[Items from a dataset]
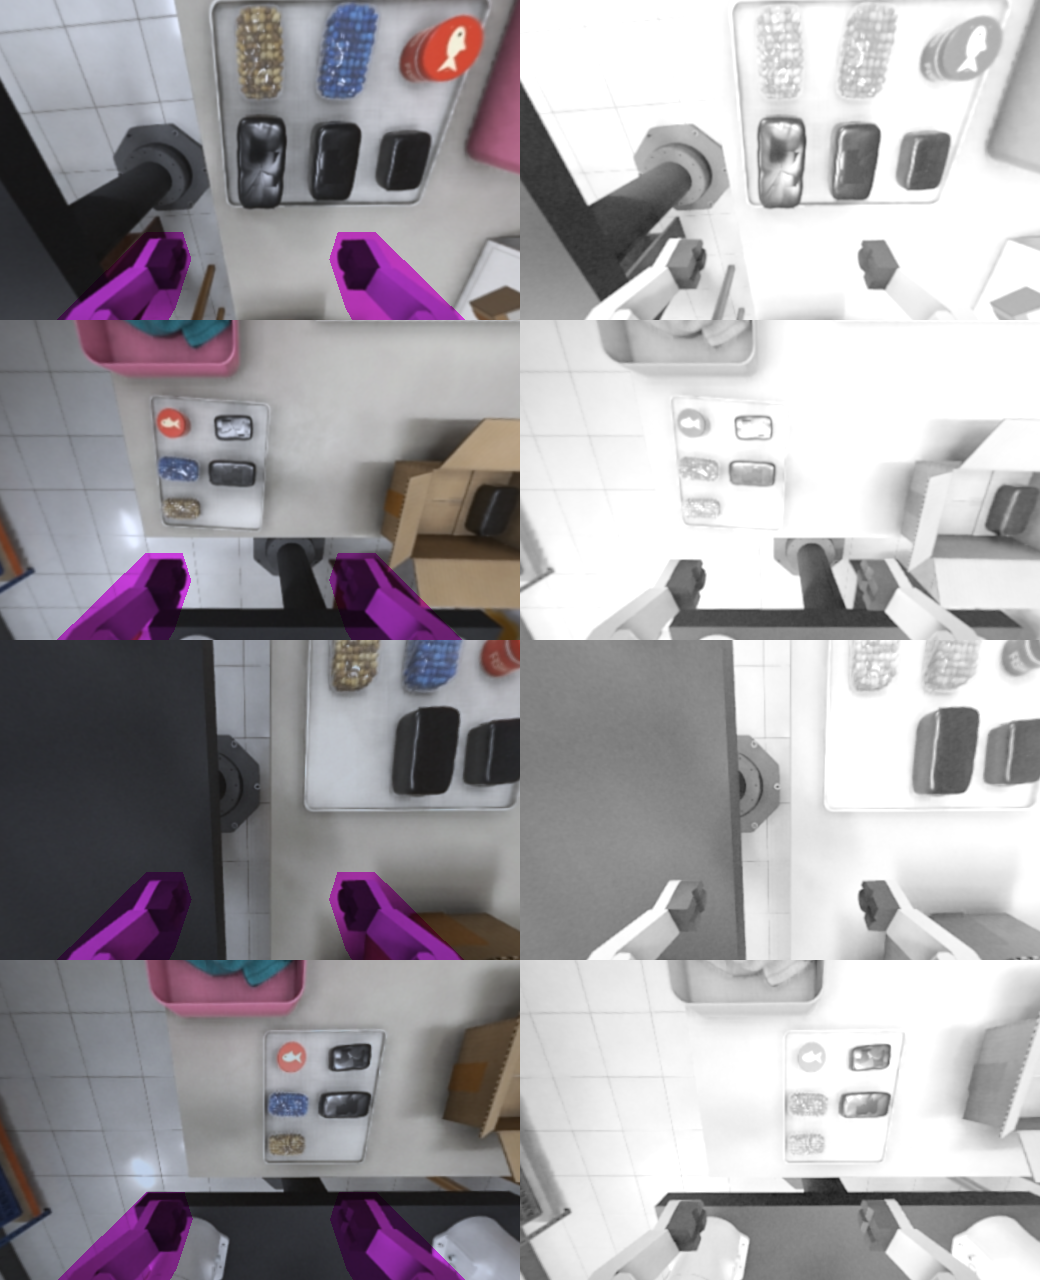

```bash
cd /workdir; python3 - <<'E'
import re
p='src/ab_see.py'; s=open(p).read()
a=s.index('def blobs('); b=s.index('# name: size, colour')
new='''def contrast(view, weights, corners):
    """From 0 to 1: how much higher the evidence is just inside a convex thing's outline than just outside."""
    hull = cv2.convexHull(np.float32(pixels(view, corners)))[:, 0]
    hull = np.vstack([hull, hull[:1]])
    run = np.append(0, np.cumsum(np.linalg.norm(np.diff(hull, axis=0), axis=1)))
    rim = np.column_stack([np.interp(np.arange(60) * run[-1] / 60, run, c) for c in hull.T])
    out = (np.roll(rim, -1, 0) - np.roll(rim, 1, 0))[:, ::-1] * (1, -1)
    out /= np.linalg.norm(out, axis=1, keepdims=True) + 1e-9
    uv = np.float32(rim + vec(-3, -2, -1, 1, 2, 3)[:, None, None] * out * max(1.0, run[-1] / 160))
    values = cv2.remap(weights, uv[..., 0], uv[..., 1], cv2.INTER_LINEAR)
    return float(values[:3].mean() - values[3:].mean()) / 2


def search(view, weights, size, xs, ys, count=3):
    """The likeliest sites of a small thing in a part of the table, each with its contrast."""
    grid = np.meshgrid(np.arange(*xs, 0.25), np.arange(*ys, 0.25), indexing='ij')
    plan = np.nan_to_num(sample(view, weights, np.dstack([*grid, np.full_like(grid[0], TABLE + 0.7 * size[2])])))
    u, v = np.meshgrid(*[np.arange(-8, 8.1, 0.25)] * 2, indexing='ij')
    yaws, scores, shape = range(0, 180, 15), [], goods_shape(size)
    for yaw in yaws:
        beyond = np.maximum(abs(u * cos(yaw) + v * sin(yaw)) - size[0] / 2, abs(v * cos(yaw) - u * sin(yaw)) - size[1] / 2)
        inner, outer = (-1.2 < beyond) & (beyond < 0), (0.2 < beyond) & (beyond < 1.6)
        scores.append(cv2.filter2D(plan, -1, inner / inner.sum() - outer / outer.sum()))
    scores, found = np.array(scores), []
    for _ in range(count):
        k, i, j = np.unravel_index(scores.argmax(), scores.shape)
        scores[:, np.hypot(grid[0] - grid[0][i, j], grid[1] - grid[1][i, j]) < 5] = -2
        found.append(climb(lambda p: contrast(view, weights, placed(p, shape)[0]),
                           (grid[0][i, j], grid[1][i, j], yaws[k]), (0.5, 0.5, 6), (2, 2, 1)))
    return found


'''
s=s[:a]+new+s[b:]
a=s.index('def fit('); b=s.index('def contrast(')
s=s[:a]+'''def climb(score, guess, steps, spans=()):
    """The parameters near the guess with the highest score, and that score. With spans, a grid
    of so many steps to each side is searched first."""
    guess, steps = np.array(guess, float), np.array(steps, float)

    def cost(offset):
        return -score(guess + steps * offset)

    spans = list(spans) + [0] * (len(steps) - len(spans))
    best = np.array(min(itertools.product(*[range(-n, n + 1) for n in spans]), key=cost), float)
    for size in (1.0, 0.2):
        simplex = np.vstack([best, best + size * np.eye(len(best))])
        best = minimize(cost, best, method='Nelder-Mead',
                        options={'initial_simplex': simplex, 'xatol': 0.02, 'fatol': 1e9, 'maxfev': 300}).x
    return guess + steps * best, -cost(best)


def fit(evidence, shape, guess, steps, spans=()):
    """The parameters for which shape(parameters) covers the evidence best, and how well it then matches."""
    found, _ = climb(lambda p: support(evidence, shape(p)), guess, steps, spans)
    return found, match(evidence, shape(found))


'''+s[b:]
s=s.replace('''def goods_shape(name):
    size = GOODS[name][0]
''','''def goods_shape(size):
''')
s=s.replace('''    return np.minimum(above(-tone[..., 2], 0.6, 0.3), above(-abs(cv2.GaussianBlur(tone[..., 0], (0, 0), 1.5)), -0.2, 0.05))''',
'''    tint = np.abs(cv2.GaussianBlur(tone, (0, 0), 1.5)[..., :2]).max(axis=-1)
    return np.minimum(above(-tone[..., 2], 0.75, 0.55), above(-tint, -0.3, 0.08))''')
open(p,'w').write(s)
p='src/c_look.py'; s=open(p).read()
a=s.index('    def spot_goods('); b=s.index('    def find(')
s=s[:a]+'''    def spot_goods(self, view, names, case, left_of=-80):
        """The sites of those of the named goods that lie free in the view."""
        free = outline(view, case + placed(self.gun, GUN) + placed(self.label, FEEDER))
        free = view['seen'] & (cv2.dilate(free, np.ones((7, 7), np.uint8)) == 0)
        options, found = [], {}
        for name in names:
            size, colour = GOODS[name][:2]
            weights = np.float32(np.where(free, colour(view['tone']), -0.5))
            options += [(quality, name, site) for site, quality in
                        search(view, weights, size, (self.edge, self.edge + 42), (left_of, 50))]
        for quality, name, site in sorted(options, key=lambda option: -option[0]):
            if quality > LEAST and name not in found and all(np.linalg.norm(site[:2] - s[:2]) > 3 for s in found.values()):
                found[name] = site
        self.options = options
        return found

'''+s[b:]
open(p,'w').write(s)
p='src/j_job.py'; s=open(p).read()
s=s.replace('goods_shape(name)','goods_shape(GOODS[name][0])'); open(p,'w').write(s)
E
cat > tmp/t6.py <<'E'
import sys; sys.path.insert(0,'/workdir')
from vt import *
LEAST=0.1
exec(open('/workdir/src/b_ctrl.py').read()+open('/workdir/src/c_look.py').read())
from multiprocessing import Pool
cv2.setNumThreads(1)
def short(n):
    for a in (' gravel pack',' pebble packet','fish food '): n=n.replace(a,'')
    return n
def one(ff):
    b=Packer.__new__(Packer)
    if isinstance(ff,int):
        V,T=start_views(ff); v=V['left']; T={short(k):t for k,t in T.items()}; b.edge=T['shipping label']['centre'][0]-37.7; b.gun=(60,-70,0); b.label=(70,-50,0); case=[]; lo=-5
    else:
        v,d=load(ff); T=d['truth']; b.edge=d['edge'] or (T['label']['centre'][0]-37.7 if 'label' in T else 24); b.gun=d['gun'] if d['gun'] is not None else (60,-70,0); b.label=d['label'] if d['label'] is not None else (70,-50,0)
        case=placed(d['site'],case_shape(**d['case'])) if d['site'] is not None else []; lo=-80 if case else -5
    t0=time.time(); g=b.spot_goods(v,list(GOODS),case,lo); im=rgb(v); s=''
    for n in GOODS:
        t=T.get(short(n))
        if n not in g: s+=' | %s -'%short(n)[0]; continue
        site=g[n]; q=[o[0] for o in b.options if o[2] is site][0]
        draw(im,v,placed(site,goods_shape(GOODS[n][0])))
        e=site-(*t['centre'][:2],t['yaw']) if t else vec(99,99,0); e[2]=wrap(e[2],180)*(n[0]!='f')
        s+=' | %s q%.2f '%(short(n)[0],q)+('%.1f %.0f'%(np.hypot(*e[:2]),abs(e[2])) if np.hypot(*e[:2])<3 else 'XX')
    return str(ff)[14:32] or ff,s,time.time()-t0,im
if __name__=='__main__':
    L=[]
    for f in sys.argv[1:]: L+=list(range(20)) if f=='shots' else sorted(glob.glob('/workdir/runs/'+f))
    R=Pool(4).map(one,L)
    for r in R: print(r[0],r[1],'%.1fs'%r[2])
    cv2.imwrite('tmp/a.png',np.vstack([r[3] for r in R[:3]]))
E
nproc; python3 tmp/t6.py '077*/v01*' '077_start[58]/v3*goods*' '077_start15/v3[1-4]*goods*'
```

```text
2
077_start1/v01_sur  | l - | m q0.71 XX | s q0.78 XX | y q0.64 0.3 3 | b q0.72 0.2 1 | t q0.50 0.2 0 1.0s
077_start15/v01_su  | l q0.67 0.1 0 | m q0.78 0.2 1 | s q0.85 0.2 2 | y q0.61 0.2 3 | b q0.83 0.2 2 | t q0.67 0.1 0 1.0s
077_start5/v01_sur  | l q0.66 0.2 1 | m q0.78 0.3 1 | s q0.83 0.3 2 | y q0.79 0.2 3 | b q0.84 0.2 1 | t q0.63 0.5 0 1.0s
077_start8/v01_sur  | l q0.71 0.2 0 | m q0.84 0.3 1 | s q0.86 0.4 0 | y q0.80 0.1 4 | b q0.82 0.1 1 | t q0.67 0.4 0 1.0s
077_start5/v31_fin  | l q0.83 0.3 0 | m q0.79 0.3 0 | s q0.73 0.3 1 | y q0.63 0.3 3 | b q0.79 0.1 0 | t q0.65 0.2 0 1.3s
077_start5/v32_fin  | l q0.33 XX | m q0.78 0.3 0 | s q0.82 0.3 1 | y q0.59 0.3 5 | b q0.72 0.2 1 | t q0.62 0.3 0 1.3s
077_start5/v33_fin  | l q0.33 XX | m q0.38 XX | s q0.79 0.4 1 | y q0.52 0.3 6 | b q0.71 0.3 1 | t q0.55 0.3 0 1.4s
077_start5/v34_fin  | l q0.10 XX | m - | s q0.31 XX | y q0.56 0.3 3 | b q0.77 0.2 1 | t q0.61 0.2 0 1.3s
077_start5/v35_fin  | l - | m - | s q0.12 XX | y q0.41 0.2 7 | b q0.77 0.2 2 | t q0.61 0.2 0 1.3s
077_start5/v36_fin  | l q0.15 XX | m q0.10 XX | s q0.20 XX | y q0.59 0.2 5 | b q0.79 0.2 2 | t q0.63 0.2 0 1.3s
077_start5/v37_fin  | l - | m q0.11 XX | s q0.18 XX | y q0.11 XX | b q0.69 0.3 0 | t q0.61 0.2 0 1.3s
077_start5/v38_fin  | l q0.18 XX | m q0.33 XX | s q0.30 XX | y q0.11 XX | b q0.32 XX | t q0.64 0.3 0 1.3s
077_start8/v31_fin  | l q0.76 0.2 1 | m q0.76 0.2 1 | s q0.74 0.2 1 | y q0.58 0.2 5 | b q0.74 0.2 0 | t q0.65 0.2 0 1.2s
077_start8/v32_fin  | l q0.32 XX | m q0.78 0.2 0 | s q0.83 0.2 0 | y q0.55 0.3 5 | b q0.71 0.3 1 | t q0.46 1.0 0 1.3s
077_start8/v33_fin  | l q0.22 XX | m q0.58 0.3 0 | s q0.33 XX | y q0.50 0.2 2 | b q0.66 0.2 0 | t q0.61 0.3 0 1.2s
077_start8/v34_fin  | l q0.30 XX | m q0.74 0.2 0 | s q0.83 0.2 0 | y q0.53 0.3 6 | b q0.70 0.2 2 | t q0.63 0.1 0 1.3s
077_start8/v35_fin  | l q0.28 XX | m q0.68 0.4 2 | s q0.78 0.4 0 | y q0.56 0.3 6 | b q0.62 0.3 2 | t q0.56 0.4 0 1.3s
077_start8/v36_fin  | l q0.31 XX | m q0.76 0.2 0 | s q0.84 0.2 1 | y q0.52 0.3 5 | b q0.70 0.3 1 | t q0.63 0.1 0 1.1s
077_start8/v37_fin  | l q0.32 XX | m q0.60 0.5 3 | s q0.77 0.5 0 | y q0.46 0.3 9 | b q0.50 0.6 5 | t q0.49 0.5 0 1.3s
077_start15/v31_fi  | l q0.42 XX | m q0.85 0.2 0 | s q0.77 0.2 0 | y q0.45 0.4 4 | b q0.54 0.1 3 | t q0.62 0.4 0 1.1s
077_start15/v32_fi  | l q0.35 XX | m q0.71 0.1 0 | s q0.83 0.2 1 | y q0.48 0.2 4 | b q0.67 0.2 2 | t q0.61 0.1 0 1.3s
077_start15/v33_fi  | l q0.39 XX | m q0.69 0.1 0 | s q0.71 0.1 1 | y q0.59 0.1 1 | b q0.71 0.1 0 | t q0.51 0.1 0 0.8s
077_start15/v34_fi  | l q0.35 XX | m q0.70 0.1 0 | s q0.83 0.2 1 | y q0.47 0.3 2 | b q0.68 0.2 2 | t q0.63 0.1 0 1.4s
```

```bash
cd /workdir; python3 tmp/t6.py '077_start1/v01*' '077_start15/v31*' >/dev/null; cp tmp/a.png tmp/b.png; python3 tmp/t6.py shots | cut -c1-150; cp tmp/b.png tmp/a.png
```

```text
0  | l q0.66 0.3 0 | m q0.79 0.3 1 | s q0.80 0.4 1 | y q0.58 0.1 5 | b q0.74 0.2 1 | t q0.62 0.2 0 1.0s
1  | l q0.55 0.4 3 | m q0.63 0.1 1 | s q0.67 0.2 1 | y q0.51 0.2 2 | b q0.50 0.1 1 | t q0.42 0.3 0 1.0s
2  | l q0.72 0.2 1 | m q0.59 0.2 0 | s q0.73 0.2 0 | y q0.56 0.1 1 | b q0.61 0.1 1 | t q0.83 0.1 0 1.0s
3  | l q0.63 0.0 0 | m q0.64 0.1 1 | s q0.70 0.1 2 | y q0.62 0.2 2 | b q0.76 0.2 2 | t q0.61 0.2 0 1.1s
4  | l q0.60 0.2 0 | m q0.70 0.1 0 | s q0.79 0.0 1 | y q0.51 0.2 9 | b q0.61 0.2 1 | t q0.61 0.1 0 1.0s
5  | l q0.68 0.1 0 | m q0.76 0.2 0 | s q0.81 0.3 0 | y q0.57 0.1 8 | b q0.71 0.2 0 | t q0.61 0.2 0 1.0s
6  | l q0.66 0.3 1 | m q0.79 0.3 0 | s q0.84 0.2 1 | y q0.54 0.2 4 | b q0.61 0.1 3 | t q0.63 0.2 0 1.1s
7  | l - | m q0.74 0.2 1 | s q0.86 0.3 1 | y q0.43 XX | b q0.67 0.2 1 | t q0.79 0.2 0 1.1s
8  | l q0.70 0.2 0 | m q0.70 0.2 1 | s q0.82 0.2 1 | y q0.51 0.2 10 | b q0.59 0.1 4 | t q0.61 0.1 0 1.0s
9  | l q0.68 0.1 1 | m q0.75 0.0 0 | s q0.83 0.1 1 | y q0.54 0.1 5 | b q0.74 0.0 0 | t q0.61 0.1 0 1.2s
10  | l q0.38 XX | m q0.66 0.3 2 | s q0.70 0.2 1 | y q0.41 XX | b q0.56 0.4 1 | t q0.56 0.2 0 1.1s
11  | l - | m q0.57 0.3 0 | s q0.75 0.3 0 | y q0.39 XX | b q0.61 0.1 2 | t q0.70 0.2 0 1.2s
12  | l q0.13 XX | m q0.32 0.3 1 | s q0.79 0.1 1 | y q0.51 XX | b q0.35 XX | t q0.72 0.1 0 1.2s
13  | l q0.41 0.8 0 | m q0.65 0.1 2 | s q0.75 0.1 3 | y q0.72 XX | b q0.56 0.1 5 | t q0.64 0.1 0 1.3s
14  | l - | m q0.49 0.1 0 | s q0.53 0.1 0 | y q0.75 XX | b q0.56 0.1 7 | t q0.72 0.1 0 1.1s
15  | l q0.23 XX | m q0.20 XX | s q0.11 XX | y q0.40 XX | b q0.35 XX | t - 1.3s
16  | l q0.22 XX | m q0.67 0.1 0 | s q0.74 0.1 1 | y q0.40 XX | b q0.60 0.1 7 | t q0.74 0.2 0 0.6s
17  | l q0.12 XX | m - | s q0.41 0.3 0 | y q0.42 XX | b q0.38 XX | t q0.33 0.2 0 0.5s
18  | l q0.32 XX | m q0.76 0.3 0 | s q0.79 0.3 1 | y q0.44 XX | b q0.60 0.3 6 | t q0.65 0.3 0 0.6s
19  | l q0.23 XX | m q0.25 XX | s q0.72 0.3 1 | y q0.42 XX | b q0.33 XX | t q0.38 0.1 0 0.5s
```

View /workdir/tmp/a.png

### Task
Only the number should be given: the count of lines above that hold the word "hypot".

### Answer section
2